In previous studies, it is found that for onsite EEW purposes, the PGV could be estimated from the vertical displacement of the first three seconds of the P-waves (\({P}_{d}\)), using empirical relations (Wu and Kanamori 2005, 2008). For practical application of the onsite EEW, the research group of the NTU worked with a technology corporation partner in Taiwan to develop the P-Alert device that uses MEMS accelerometers and \({P}_{d}\) technology. The cost of the P-Alert device is less than 1/10 the cost of traditional strong-motion instruments which allows the densification of the network. It can record real-time, three-component acceleration signals. The P-Alert signal resolution is 16 bits with a − 2 to + 2 g range and the sampling rate is 100 samples per second. P-Alert has the capability to perform real-time integration to obtain velocity and displacement. No storage and less dynamic range issues plagued the earlier version of P-Alert; however, these issues have been resolved in the more recent version called P-Alert Plus. Once potential damage shaking is detected by the P-Alert device, a corresponding watch or warning alarm is sent automatically. The P-Alert also has networking capabilities that include the streaming of real-time acceleration signals. Therefore, P-Alert devices can be connected to build a regional EEW system and produce near real-time shakemaps (Wu et al. 2013; Wu 2015; Yang et al. 2021).
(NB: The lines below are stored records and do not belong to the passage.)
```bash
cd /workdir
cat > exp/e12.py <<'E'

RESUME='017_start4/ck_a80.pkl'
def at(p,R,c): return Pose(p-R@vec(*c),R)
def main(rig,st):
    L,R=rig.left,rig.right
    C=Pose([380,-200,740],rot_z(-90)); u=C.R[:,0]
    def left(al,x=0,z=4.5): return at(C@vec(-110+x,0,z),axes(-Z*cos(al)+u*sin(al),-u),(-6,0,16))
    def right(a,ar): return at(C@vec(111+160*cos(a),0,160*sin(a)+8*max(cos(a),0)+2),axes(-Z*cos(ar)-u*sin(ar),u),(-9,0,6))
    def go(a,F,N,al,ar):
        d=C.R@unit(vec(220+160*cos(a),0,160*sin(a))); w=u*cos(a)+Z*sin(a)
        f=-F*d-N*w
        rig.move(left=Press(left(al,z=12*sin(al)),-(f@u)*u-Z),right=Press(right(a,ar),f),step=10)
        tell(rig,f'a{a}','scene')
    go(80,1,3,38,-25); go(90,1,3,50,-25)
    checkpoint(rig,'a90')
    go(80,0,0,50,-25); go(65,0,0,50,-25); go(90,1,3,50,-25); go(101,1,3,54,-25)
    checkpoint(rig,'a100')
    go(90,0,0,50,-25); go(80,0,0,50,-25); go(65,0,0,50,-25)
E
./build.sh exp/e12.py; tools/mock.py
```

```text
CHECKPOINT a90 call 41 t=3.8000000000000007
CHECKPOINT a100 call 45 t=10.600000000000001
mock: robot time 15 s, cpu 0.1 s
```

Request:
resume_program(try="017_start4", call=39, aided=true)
Supported by the National Science and Technology Council of Taiwan, the NTU began building the P-Alert EEW system in 2010 by installing the P-Alert sensors in the eastern part of Taiwan. Because of the proximity of the Hualien region to numerous inland and offshore earthquakes, the P-Alert instrumentation was tested by installing instruments in the Hualien region and connecting all the instruments to the central station (Wu and Lin 2011). The successful experiment of the Hualien P-Alert EEW network during its initial phase of operation strongly encouraged the installation of P-Alerts at various places over the entire island of Taiwan. For more than ten years of installation since 2011, a total of 762 stations have been deployed in different parts of the country. Figure 3a shows the station distribution of the P-Alert EEW system. Because of the original design of P-Alert instruments as seismic switches, most of the stations are located on vertical walls in elementary schools where adequate power and Internet connections are provided. Because of the low cost of the sensors and the availability of appropriate installation sites, the cost of raising this network was greatly reduced. As a result, a dense and low-cost real-time strong motion network has been installed in Taiwan. Since its installation, the P-Alert network has recorded numerous earthquakes. However, because of the low signal-to-noise ratio, the system is more appropriate for recording strong ground motion, plotting shakemaps, and issuing a warning. The availability of elementary schools with power and dedicated internet connection has enhanced the functioning capabilities of the network.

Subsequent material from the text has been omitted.